He was basically playing himself—down-to-earth and able to be awed without losing his sense of self. But unlike Charlie, who gratefully inherited Wonka’s factory, Ostrum returned to Ohio with the suspicion that filmmaking wasn’t for him. He even turned down producer David Wolper’s offer of a three-picture deal. 

“I enjoyed making the movie,” he explains. “But at that point, did I want to be a film actor for therest of my life? I guess I didn’t.” So in the only movie he ever made, Ostrum cemented his place in cinematic history.

Might that be the ultimate one-hit wonder? And if not, what is? Nearly a decade ago, David W. Galenson, a professor of economics at the University of Chicago, published an academic paper about this for the National Bureau of Economic Research. Its title: “One-Hit Wonders: Why Some of the Most Important Works of Modern Art are Not by Important Artists.” Galenson focused on 13 visual artists—from Grant Wood to Maya Lin—“each of whom produced a single masterpiece that dominates the artist’s career.” His conclusion? Artists who produce isolated masterpieces tend to be conceptual innovators who execute their single major work early in their careers. 

My problem concerns his very definition of the phenomenon: “A one-hit wonder occurs when an important work of art is created by an otherwise unimportant artist.” It’s easy to find creators of early masterpieces who never quite lived up to their potential. But what exactly is wondrous about peaking early and plateauing? Why would we want to define wondrousness through the prism of subsequent failure? And why do we consider that failure at all? 

How we interpret the following stories says a lot about us. How would you feel if you did something truly glorious and then never quite hit that impossible mark again? Or would you choose not to try, deciding that one great hit is more than enough?

The Group

If there were a soundtrack to this journey, it would be “Na Na Hey Hey Kiss Him Goodbye,” by Steam. It was recorded by a trio of little-known musicians who had once been bandmates but joined for a single recording session years later as a musical entity without a name. Tasked with recording a song meant to be a throwaway B-side tune, Paul Leka, Gary DeCarlo, and Dale Frashuer couldn’t come up with suitable lyrics—so they substituted words like “hey hey” and “na na.” It’s said that they attributed the song to a fictional band called Steam because they were so embarrassed by it. But that one session resulted in a recording that reached No. 1 on the Billboard Hot 100 in late 1969 and has since become a sporting-arena staple. 

Malcolm Gladwell would plotz, of course. The most talked-about part of his outstanding book Outliers was the way he repeatedly trumpeted the “10,000-Hour Rule,” which posits that it takes about that many hours of practice to become an expert at almost any cognitively demanding competitive endeavor. The notion complements the widespread belief, certainly generally valid, that achievement is all about perseverance.
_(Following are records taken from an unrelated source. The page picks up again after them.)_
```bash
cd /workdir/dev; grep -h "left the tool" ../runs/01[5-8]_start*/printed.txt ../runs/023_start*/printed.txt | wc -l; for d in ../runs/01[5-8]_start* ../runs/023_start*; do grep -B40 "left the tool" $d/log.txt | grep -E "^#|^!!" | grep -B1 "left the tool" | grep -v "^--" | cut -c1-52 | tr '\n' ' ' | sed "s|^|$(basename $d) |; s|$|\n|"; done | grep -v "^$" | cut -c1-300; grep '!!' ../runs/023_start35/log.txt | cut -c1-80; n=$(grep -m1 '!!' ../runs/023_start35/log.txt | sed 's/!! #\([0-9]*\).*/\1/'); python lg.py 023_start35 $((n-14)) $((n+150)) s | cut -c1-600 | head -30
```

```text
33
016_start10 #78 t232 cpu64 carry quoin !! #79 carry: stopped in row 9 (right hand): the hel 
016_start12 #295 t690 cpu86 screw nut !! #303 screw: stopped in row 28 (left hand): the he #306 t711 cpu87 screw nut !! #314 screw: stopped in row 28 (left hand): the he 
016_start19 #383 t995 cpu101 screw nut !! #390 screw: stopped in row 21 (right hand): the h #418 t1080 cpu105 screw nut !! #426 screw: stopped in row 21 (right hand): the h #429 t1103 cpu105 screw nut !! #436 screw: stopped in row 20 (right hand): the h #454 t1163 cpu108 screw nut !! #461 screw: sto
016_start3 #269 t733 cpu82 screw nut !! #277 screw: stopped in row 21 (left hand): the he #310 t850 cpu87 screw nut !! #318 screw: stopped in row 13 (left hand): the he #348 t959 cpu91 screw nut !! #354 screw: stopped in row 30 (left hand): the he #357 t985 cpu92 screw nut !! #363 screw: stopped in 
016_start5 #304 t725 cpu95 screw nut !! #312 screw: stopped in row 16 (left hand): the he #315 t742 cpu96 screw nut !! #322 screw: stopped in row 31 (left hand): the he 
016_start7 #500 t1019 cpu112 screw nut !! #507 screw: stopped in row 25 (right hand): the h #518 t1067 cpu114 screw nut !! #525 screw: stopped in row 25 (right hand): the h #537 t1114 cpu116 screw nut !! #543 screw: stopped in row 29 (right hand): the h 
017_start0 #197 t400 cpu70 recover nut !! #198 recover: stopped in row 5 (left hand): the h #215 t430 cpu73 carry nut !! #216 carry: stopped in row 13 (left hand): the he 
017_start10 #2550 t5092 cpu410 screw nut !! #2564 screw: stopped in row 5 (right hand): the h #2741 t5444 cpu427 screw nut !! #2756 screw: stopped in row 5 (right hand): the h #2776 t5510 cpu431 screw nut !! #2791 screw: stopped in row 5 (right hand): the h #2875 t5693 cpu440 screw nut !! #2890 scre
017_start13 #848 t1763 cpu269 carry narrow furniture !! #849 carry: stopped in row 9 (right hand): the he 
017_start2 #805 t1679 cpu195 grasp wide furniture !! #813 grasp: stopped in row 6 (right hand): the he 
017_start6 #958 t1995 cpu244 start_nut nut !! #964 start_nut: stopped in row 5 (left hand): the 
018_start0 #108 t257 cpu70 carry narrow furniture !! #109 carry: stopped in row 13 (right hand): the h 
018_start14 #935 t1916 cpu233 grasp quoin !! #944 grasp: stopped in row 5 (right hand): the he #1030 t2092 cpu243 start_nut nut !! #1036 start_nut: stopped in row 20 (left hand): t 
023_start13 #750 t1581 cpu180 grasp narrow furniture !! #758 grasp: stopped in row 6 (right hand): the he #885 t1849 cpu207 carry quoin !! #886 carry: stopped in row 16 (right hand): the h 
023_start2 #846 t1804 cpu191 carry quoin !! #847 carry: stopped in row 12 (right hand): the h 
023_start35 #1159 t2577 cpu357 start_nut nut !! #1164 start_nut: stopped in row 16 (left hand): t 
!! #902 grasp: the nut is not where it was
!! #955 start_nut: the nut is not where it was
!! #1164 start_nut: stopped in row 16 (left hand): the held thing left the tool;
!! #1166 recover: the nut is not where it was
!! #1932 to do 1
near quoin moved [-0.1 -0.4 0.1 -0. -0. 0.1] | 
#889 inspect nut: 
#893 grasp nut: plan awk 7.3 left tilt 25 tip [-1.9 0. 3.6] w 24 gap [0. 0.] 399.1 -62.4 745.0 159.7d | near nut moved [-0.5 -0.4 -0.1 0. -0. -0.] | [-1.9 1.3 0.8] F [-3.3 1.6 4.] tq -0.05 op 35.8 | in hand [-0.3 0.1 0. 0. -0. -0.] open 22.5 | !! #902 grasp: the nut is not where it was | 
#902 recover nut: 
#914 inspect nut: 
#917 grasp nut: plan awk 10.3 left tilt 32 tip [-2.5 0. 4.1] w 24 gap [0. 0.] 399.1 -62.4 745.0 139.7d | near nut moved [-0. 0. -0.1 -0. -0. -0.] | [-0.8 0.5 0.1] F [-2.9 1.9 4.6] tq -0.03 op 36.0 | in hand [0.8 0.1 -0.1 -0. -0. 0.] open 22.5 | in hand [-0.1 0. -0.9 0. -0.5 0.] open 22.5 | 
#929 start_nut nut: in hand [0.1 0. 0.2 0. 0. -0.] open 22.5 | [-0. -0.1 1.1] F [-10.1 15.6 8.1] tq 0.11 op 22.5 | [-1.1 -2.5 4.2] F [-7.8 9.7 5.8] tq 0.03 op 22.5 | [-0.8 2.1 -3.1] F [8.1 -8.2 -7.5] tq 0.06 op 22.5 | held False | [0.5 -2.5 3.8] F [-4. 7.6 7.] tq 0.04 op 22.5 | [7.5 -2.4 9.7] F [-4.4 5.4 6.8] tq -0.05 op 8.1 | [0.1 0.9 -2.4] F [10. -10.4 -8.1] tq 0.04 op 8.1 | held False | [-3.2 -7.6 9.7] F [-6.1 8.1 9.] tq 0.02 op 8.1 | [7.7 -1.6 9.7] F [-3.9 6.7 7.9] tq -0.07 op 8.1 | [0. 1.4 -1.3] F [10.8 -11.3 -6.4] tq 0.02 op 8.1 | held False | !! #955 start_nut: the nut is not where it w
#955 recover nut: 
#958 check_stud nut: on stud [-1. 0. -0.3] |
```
But sometimes at first you do succeed. Wildly. 

The Ballplayer

On April 4, 1994, an unknown Chicago Cubs outfielder named Karl “Tuffy” Rhodes stepped up to the plate against famed New York Mets pitcher Dwight Gooden. Up until then, Rhodes had hit only five home runs in 280 at-bats in his major-league career. That day, he slugged three homers in his first three at-bats. It will forever be known in Chicago baseball lore as the Tuffy Rhodes Game. But Rhodes managed only five more career home runs and was out of the big leagues within two years, embarking instead on a successful baseball career in Japan.

Using the same criteria that we use for, say, Debby Boone’s “You Light Up My Life”—a one-time classic by a mostly middling performer—Tuffy Rhodes’ singular day classifies him as a one-hit wonder. But John Paciorek makes a better one. 

Paciorek appeared in exactly one major-league game—for the old Houston Colt .45s, on the last day of the 1963 season. In five times at bat, he singled three times, walked twice, scored four runs, and recorded three runs batted in. He also made a couple of nice running catches in the outfield. Sportswriters anointed Paciorek a star of the future, but a series of offseason injuries derailed his career. That remarkable first game was the only big-league appearance he ever made. There are echoes of Archibald “Moonlight” Graham in his tale: In Field of Dreams, the fielder turned physician says, “Back then I thought, Well, there will be other days. I didn’t realize that that was the only day.” Graham never got to hit. But on his one day in the sun, Paciorek was flawless. He will forever have a perfect batting average. That is a one-hit wonder—try something once, achieve perfection, then leave the scene with your legacy forever untainted. Na na na na, hey hey hey, goodbye

The Filmmaker

There is a certain courage in trying to follow up astonishing success right out of the gate, when the potential fall is more precipitous, when the laurels are there for the resting. Sometimes it works: Pablo Picasso and Bob Dylan reinvented themselves. Sometimes it doesn’t: Painter Edvard Munch and pop band Frankie Goes to Hollywood tried but could never match the success of “The Scream” and “Relax,” respectively. But even more intriguing are the one-and-dones. Maybe the ultimate one-hit wonder depends not on the one hit but on the motivation for stopping there. 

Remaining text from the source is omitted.